Впрочем, Благоуханный воспринял мою внезапную атаку как должное. И ответ оказался под стать вопросу:
– А вы КАК думаете? – отнюдь не в риторической форме, Александр Васильевич именно хотел узнать, КАК и ЧТО я думаю о деле Зеркальной Ксюши.
– Тут или-или. Или тень есть, или вы спровоцировали девушку в медицинских интересах. Дабы развенчать… Дабы показать реальность ее заблуждений… Дабы…
– Довольно. Мне все ясно, – прекратил мои интеллектуальные терзания Благоуханный. – Ни то, ни другое. Я полагаю. И тогда предполагал.

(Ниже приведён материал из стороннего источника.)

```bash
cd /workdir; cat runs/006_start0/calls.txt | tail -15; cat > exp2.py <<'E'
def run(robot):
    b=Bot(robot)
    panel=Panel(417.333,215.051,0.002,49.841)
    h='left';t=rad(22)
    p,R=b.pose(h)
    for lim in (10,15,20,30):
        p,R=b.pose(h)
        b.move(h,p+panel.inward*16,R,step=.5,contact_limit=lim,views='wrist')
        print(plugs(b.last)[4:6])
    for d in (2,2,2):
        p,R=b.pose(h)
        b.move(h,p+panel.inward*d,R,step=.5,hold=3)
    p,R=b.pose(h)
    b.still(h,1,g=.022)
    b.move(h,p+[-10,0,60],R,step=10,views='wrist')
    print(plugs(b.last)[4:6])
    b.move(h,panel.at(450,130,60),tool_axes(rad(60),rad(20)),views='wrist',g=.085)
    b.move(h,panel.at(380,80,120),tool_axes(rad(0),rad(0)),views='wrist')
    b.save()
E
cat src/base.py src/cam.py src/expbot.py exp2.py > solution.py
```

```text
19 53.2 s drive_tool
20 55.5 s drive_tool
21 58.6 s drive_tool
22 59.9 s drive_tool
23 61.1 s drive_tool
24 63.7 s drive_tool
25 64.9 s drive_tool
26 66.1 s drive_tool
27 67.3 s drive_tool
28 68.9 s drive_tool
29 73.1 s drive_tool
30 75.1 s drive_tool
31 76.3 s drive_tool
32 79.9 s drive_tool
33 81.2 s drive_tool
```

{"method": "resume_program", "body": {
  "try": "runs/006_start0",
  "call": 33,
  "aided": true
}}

– Не понял? – несколько опешил я. – Так вы видели или не видели? В смысле тень эту проклятую.
– Видел. Еще как видел, – Александр Васильевич поморщился и заерзал на своем командном стуле, словно у него вдруг обострился геморрой, и от колик ему невыносимо стало сидеть на одном месте. – Меня чуть кондрашка не хватила, как выражались в мое время. А ведь я был мужчина крепкий, видавший многие виды. До сих пор иногда закрываю глаза и… представляю, каково было этому ребенку, ведь она с детства, вместе сосуществовать с подобной гадостью. Я бы на ее месте еще раньше в дурдом попал.
– Тогда почему вы утверждаете, что тени не было? Или было нечто другое? – мало сказать, что я недоумевал: Благоуханный противоречил сам себе.
– Конечно, другое. Я, знаете ли, по убеждениям крайний атеист…
– Поздравляю, я тоже, – влез некстати и грубовато, но уж очень редко встретишь родственную душу.
– Взаимно, – Благоуханный, кажется, не обратил внимания на мою невольную бестактность. – Я атеист, и коммунист. И тогда был, и сейчас являюсь. Билет не сдал, не на таковского напали, думают, будто старый, штопаный носок переменить на новый, и очень ошибаются. Принципы есть принципы.
Ну что за поразительный человек такой! Чем дальше, тем больше удивлялся я Александру Васильевичу. Но к делу это пока что не имело отношения. Я стал слушать дальше.
– О чем бишь я? Ага! Любые события, на первый взгляд кажущиеся сверхъестественными и мистическими, я привык объяснять не божьими чудесами, но исходя из возможного научного основания, даже если это основание пока чисто гипотетическое.
– Я согласен с вами, – подал я реплику, потому что Благоуханный сделал многозначительную паузу, словно бы ища подтверждения и поощрения своим мировоззренческим выкладкам.
– Вероятнее всего в случае Ксюши Бережковой я имел дело с гипнозом и самогипнозом чрезвычайной силы. Это не голословное утверждение. Тогда велись определенного рода работы, по изучению возможностей человеческой психики, очень засекреченные работы, даже я не знал до конца промежуточных результатов. Но они были. Были. И я решил – этот как раз тот случай.